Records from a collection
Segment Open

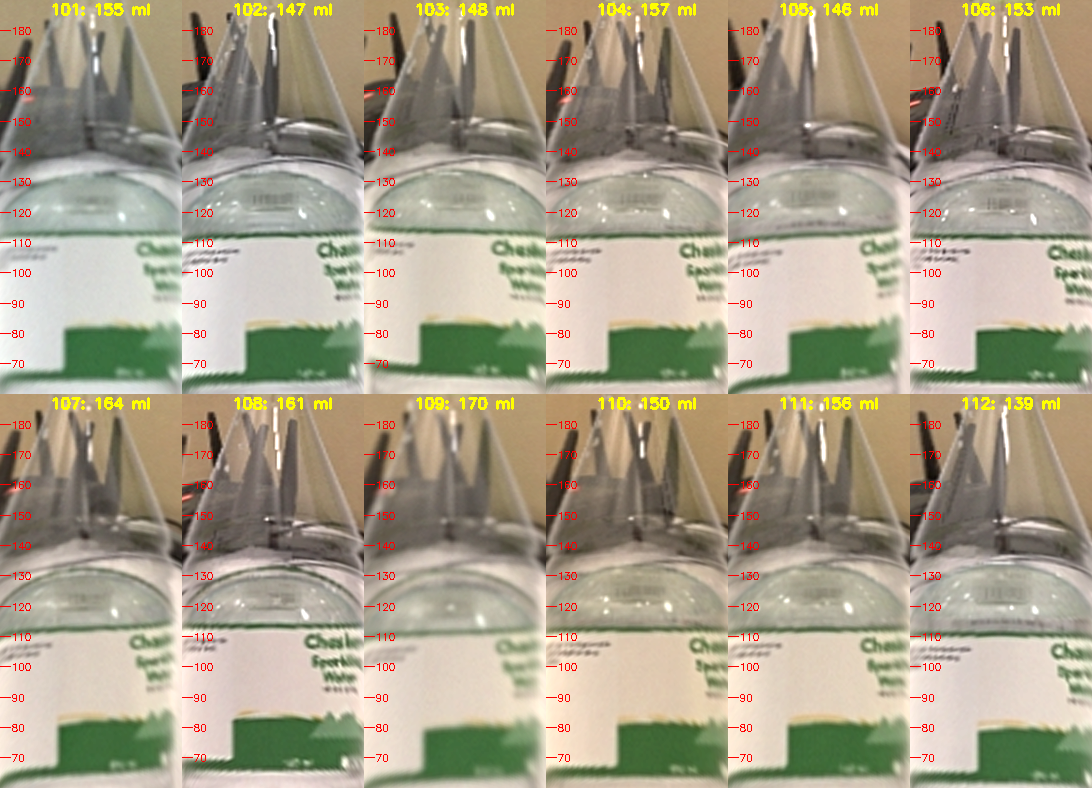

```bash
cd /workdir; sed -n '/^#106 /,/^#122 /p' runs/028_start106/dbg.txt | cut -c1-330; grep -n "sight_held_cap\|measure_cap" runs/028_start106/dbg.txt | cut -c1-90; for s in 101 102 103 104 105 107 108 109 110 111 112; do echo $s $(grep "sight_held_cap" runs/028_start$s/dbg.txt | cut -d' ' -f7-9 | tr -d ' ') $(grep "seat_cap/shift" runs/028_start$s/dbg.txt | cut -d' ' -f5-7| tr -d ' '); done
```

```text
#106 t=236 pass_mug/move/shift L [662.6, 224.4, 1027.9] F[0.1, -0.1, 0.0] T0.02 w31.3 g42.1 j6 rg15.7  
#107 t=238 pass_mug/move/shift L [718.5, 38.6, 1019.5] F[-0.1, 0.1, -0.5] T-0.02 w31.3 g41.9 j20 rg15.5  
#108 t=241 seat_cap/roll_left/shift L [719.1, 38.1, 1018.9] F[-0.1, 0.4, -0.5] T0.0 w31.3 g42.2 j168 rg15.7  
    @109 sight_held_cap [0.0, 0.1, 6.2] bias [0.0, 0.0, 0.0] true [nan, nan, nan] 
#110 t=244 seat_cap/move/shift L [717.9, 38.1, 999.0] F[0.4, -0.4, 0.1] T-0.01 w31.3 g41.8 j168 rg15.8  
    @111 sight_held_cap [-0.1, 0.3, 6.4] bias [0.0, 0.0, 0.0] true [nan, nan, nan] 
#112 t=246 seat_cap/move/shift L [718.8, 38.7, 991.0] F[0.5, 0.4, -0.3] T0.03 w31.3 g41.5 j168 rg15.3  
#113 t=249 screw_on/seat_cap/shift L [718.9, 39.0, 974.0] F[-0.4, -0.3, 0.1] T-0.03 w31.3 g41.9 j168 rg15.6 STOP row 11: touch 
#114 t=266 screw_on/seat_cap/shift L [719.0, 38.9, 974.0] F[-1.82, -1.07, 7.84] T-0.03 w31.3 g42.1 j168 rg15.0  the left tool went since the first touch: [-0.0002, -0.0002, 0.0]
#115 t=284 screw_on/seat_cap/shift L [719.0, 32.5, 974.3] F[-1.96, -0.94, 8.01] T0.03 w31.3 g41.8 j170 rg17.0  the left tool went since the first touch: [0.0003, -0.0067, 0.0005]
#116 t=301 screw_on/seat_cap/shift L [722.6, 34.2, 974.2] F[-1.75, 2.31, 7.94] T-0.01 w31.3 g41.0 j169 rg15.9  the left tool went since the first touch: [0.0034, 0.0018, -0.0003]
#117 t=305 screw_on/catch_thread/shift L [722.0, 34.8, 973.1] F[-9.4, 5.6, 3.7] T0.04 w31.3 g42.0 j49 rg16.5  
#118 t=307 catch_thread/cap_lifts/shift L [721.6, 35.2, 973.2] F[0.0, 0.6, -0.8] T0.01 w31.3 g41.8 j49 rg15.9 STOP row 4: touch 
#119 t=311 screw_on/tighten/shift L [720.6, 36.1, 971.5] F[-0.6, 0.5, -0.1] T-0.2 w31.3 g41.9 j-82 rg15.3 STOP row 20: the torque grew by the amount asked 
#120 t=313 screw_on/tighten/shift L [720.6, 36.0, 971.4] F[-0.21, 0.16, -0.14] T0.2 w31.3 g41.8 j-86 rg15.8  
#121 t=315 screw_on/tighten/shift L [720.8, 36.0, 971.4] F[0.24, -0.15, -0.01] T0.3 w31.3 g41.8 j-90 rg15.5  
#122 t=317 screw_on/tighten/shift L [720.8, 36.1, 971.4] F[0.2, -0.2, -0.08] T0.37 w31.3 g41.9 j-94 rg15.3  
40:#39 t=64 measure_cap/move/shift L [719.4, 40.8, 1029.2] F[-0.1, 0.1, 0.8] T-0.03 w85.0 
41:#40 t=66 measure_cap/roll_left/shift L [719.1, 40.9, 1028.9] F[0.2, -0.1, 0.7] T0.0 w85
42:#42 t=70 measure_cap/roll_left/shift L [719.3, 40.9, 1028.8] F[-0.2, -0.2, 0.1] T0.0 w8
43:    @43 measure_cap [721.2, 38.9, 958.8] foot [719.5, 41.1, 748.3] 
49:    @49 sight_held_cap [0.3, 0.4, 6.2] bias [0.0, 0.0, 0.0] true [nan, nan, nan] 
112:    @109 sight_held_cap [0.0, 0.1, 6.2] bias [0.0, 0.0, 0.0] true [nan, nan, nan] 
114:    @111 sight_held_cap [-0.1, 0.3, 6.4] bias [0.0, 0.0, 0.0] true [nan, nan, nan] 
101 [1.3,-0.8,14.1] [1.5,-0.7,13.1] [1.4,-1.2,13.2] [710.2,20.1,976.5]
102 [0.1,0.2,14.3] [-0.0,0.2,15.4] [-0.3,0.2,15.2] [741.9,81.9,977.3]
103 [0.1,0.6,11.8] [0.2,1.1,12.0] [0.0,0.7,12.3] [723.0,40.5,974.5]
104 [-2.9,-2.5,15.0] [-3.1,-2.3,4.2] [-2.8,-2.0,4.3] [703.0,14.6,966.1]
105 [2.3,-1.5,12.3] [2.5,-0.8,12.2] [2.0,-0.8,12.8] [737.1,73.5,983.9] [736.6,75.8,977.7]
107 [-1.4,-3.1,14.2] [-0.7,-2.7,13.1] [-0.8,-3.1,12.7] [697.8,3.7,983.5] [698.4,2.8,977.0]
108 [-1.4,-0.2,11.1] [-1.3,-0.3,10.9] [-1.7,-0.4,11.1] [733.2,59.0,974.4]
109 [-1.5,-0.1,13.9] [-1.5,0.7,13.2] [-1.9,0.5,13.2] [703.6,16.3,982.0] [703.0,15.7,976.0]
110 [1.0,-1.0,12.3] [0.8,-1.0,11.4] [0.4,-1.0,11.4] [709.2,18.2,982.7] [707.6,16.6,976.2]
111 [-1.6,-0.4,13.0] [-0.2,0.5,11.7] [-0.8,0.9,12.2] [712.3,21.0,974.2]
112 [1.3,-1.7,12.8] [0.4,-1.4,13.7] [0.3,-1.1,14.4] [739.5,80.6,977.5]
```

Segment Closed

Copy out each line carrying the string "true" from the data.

    @109 sight_held_cap [0.0, 0.1, 6.2] bias [0.0, 0.0, 0.0] true [nan, nan, nan] 
    @111 sight_held_cap [-0.1, 0.3, 6.4] bias [0.0, 0.0, 0.0] true [nan, nan, nan] 
49:    @49 sight_held_cap [0.3, 0.4, 6.2] bias [0.0, 0.0, 0.0] true [nan, nan, nan] 
112:    @109 sight_held_cap [0.0, 0.1, 6.2] bias [0.0, 0.0, 0.0] true [nan, nan, nan] 
114:    @111 sight_held_cap [-0.1, 0.3, 6.4] bias [0.0, 0.0, 0.0] true [nan, nan, nan] 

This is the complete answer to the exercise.